The accompanying unaudited consolidated financial statements have
been prepared in accordance with the instructions to Form 10-Q
and therefore, do not necessarily include all information that
would be included in audited financial statements. The
information furnished reflects all adjustments which are, in the
opinion of Management, necessary for a fair statement of the
results of operations. All such adjustments are of a normal
recurring nature. The results of operations for the interim
periods are not necessarily indicative of the results to be
expected for the full year.
Reclassification of Comparative Amounts
- ---------------------------------------
Certain comparative amounts for the previous period have been
reclassified to conform to the current period classifications.
6
<PAGE>
MANAGEMENT'S DISCUSSION AND ANALYSIS OF FINANCIAL CONDITION AND
RESULTS OF OPERATIONS
Financial Condition
Total assets at September 30, 1996 decreased by $67,683 from that
reported at December 31,1995. Decreases in federal funds sold of
$4,700,000 and investment securities and securities available for
sale of $4,963,275, funded the increases in cash and due from
banks of $2,095,932 and net loans of $7,581,629.

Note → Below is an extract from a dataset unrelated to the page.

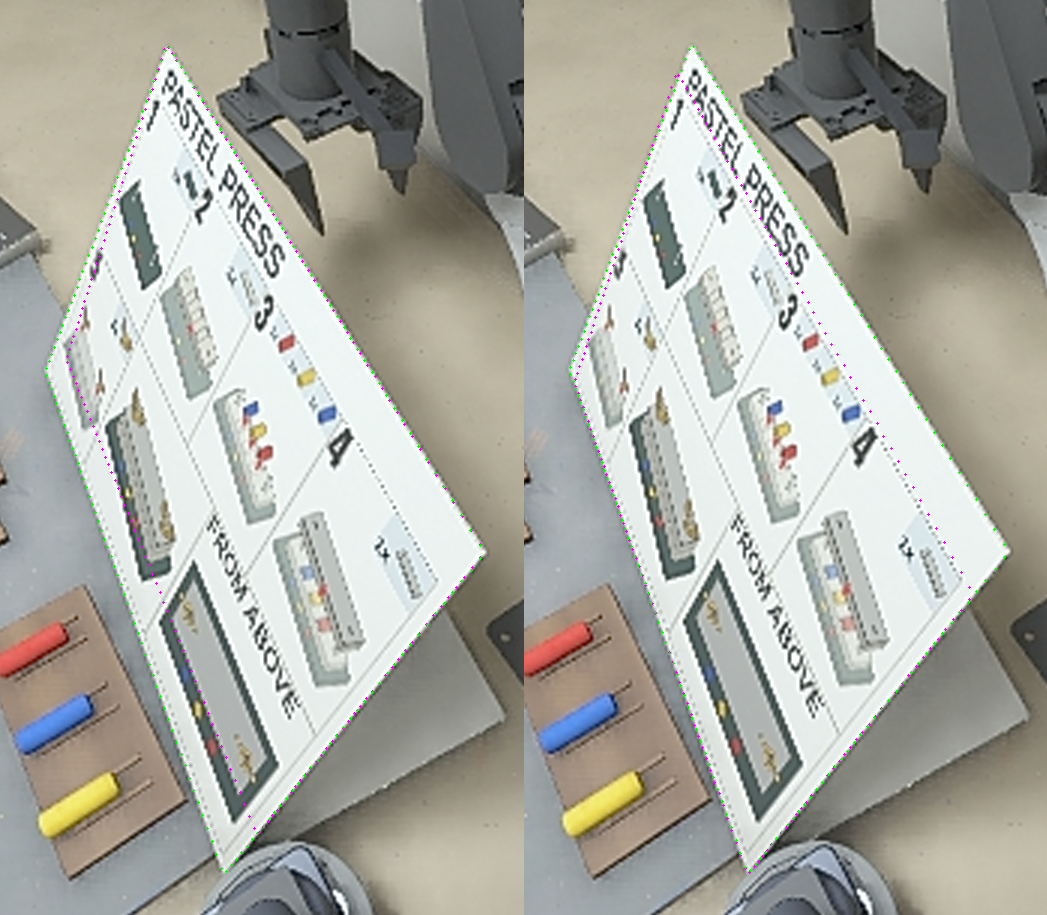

The decrease in investment securities resulted from declines in
U.S. Government agencies and Corporate notes of $2,972,899 and
$5,345,921, respectively, due to maturities and calls, while U.S.
Treasury notes and State and Political securities increased by
$1,906,423 and $1,193,747, respectively. The Company also
purchased several equity securities which have been classified as
available for sale.
The increase in net loans resulted primarily from increases in
mortgage loans of $4,704,203 and commercial loans of $3,817,920.
The increase in mortgage loans occurred essentially in fixed rate
home equity, residential, and commercial real estate loans. The
increase in commercial loans was primarily in non-taxable loans.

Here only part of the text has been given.